In the middle of August, with the Northwest Academy class of 2024 scattered across the living room of a Pacific City beach house, Jordan Marzka posed a question.
“As we start this year, I want you to think of how each of you can be leaders in the [school] community,” said Marzka, the new High School Activities Coordinator. Murmurs spread across the room as my peers brainstormed what they could bring to the table.
I tried to think of everything I’d done in high school — forming the chess club, recruiting members for the chess club, taking the chess club to state championships. Was that all I ever did? No wonder I was a laughingstock of all four grades.
Later, as I sat atop a dune overlooking a dimming sunset, the thought came back to me. It struck me that — silly as it seemed — my stubborn commitment to chess was a testament of how I try to share my passions with others, even if it declared my nerdiness to the world.
That, in a nutshell, was what Marzka was asking us. How we seniors could bring our own small, insignificant joys to campus every day.
And suddenly ideas swarmed my brain. Little things that only I did: singing songs from Lord of the Rings in the Buchan stairwell, playing a veena concert fundraiser in the Blue Box, telling jokes that most people don’t understand until 10 minutes have passed — it was all there. And it was all uniquely me. Slowly but surely, the tote bag of things I had to offer began to swell.
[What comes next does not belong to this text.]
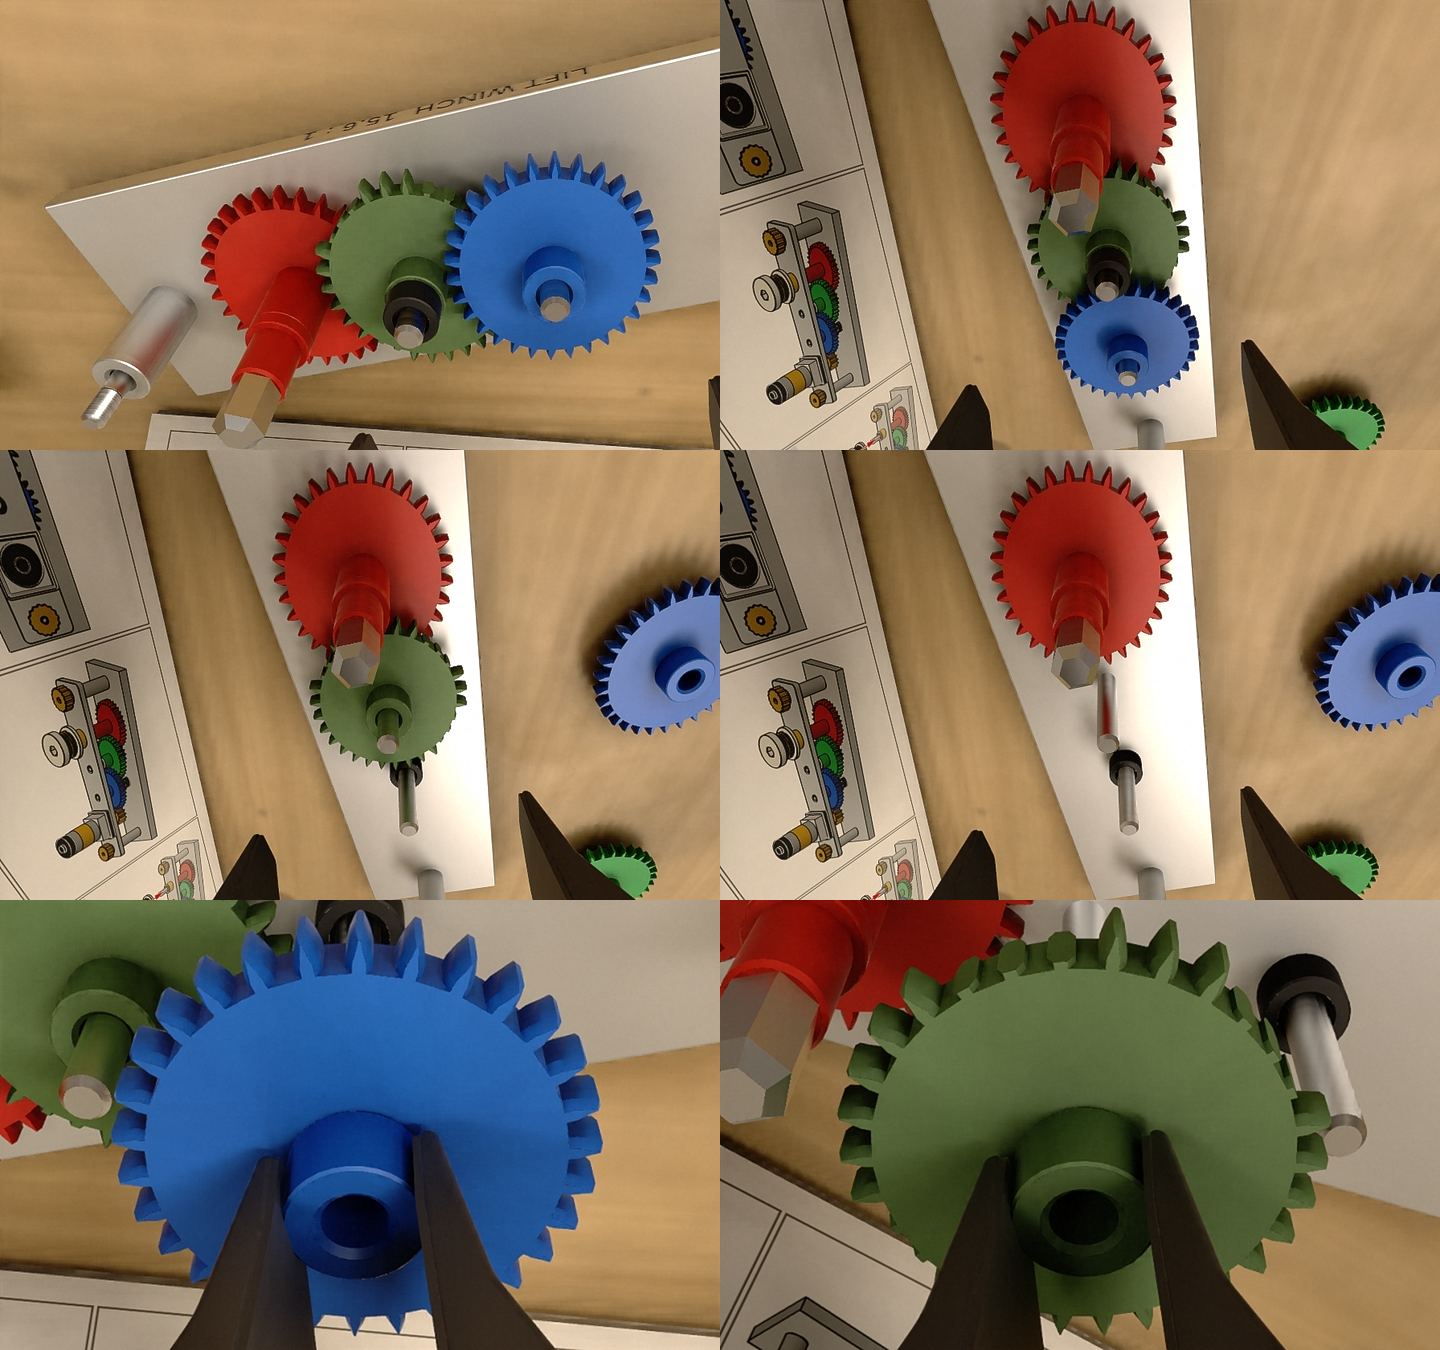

I asked myself how come I had shared all these things, and yet I had never shared the crowning passion of my academic experience. I knew that I loved to write, and I knew I loved writing, but I could not envision a way to share that love with my community. I could not, for example, start a writing club. Nor could I read my writing in stairwells, though the thought was tempting.
What I could do, and did, was to start writing on the Pigeon Press, and when Inge Hoogerhuis said she found my story about the fish hilarious, or when a random person on the Internet commented on my editorial about Muslims in India, I had never felt so fulfilled.
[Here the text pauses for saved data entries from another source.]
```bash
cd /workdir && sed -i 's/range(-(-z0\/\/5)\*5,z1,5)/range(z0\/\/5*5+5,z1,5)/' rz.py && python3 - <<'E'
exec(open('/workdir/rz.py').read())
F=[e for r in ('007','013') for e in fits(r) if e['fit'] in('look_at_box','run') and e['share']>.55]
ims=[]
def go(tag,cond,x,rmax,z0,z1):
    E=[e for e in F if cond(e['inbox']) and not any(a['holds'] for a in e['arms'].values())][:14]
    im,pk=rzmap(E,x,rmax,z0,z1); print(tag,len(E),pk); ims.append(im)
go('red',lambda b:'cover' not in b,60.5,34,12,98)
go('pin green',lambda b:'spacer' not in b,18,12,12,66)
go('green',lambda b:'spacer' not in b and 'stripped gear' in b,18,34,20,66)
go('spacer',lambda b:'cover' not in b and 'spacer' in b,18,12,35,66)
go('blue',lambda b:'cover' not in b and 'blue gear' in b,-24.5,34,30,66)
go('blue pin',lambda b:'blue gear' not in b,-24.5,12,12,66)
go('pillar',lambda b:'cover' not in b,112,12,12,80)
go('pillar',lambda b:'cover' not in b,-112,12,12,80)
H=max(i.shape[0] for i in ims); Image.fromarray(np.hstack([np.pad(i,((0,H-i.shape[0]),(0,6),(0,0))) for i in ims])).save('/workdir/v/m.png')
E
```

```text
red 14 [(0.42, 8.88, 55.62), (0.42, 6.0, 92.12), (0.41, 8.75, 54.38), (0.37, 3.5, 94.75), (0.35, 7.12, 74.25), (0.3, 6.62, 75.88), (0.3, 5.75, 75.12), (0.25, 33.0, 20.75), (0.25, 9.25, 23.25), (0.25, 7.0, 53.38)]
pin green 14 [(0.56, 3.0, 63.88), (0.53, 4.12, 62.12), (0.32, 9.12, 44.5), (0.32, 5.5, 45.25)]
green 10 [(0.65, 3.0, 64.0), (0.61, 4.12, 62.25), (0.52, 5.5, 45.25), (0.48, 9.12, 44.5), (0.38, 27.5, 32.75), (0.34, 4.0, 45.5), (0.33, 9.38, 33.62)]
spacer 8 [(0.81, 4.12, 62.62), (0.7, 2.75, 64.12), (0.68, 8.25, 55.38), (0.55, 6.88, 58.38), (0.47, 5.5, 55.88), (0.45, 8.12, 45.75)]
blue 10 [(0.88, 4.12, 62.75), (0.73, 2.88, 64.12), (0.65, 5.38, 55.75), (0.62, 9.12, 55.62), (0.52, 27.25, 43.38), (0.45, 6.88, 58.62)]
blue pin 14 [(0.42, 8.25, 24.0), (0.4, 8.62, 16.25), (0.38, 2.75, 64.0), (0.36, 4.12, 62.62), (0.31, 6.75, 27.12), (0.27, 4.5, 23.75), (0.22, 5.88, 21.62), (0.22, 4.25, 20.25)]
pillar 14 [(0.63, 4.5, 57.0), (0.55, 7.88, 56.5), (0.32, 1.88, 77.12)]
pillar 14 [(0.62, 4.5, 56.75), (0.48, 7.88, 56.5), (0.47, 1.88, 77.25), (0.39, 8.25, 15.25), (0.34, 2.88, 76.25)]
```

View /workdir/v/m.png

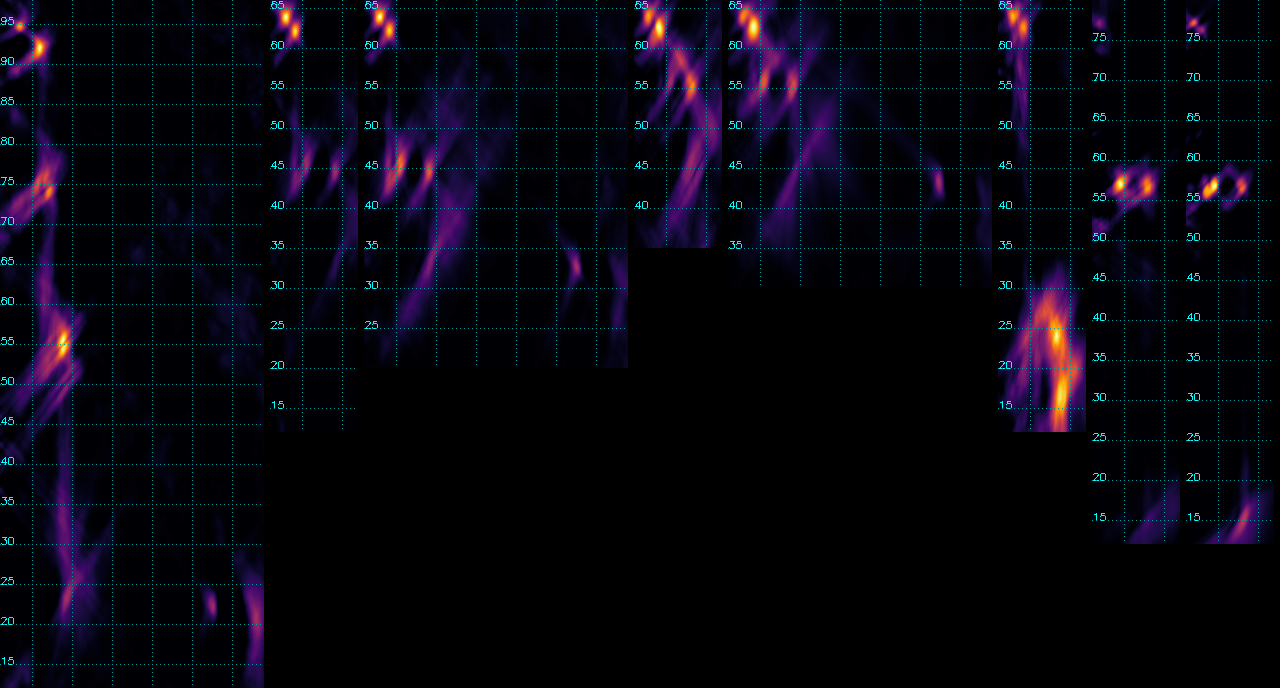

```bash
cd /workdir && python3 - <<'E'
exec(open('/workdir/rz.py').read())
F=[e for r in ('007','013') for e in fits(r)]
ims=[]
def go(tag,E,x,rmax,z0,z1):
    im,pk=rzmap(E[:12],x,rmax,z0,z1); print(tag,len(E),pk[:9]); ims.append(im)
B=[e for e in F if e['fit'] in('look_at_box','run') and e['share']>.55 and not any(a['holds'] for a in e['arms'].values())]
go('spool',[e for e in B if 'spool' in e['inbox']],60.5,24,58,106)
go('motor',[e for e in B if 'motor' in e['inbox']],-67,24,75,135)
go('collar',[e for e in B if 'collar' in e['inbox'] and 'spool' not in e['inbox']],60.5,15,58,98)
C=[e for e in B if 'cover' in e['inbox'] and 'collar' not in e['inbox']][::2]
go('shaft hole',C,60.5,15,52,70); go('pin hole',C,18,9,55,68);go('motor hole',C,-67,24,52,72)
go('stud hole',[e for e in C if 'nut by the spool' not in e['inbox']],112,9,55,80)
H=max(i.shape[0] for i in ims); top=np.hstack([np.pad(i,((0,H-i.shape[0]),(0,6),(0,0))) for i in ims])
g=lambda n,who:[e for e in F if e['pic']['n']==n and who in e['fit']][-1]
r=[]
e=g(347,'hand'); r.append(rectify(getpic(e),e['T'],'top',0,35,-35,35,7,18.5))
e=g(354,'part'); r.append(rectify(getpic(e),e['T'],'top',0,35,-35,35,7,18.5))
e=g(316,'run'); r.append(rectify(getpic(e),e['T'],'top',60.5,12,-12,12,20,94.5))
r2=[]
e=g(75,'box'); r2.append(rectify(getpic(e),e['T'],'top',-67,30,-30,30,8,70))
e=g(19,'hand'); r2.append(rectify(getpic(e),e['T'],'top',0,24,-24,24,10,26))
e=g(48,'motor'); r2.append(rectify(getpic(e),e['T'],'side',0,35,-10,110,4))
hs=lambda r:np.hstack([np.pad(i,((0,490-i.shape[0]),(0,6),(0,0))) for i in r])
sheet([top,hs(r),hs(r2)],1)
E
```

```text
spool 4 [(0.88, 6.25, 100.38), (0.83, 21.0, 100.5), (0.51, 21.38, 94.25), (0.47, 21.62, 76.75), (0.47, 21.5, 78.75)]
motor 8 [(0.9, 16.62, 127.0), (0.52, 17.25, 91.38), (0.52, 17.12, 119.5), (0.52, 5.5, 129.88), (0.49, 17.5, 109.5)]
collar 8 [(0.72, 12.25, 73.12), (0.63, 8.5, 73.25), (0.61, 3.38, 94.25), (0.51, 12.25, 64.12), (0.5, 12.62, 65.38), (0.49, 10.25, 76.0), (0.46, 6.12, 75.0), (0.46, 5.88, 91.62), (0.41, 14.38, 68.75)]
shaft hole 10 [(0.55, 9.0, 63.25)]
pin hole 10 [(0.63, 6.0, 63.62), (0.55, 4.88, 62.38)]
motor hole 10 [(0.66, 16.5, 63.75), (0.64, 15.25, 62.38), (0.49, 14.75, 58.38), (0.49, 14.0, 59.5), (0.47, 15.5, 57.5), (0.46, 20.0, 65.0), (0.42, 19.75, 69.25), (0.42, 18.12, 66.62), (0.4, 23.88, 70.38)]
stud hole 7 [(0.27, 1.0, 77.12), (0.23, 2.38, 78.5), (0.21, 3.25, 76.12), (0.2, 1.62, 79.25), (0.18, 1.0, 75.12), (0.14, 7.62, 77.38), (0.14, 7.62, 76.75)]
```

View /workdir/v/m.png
I don’t want my efforts to share my love of writing to seem academic or mundane. I don’t want to be met with skepticism or disinterest. I want least of all for writing, like chess, to be perceived as an intellectual hobby.
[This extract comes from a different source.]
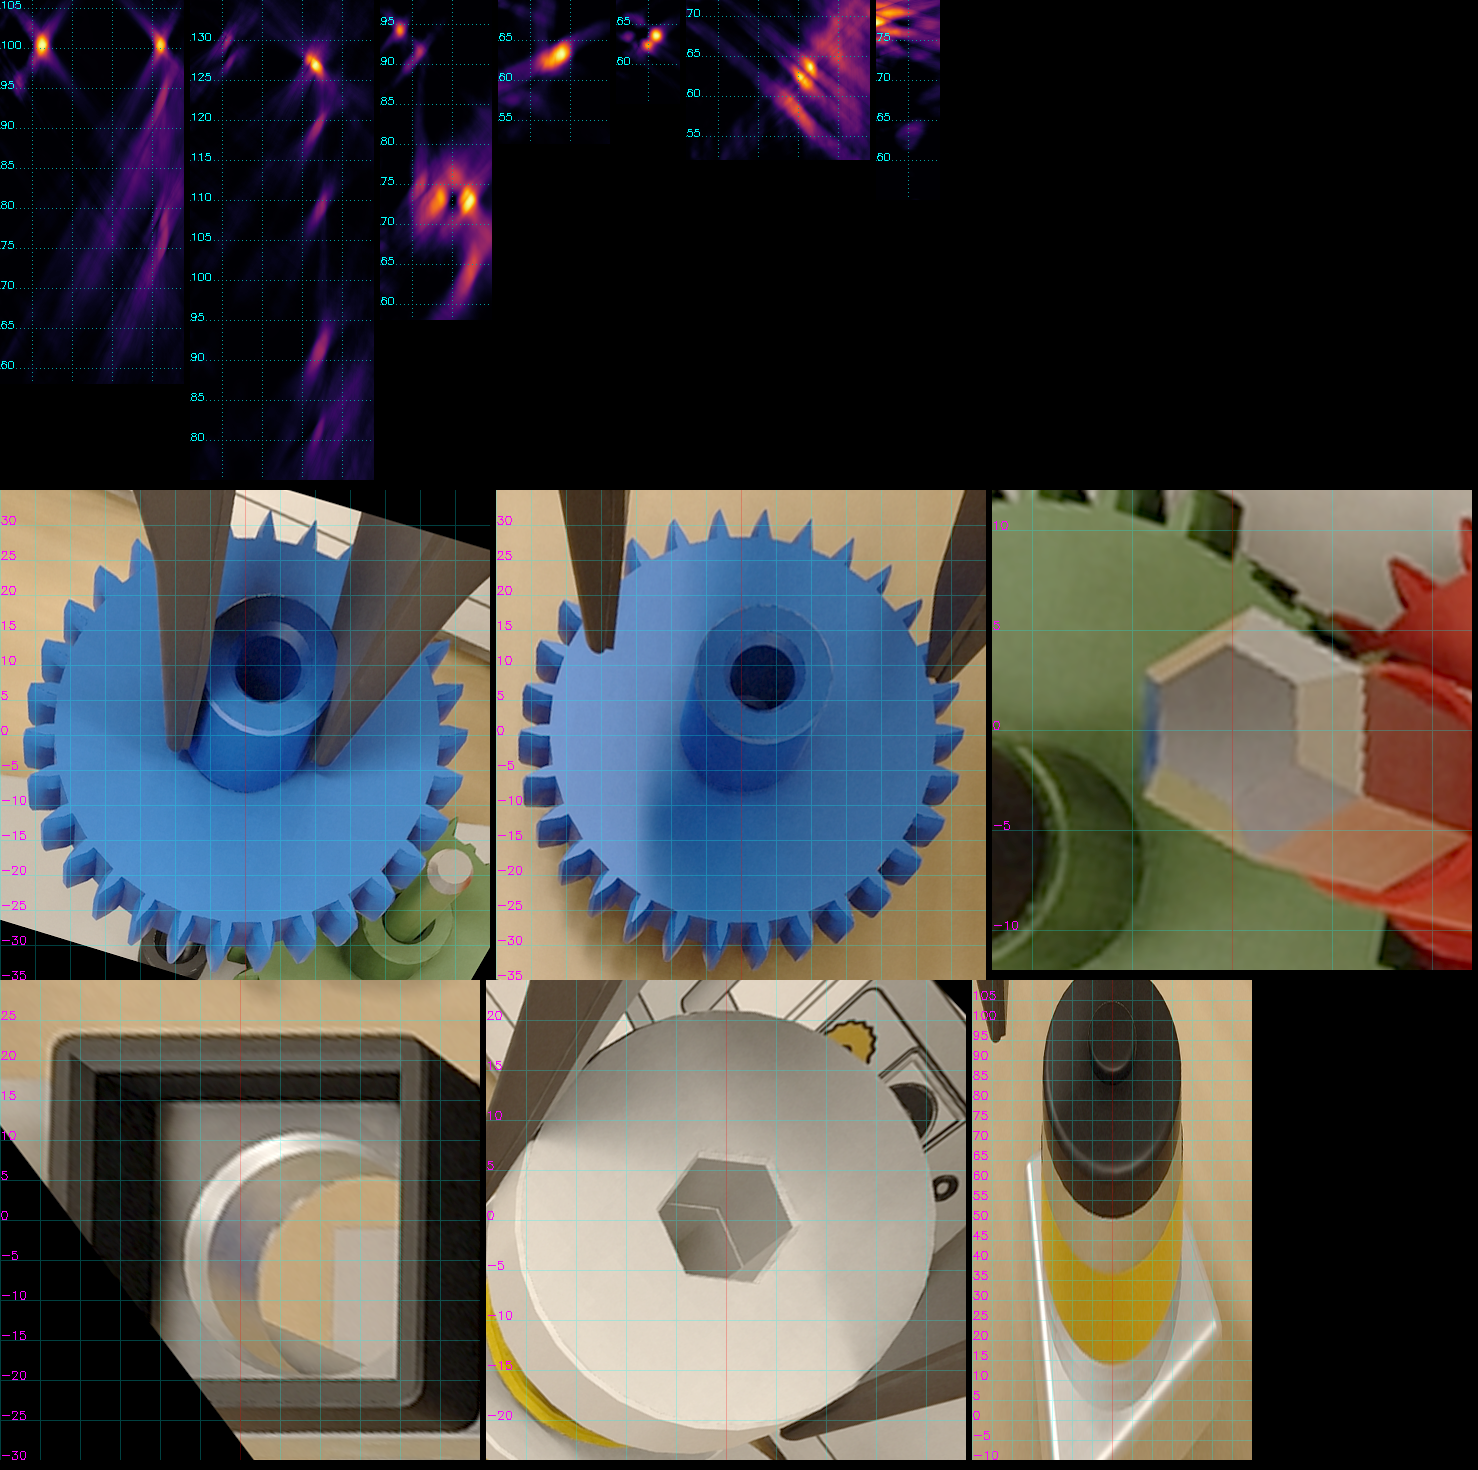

As editor-in-chief of the Pigeon Press this year, it’s my responsibility to try to increase readership of the school newspaper. My goal is not, however, to obligate students to validate the work of the journalism class. My dreams of a cult following inspired by my writing will have to wait.
Instead, I want to show my fellow pigeons that words can, in the right place and at the right time, bring a small, insignificant bit of joy to your lives.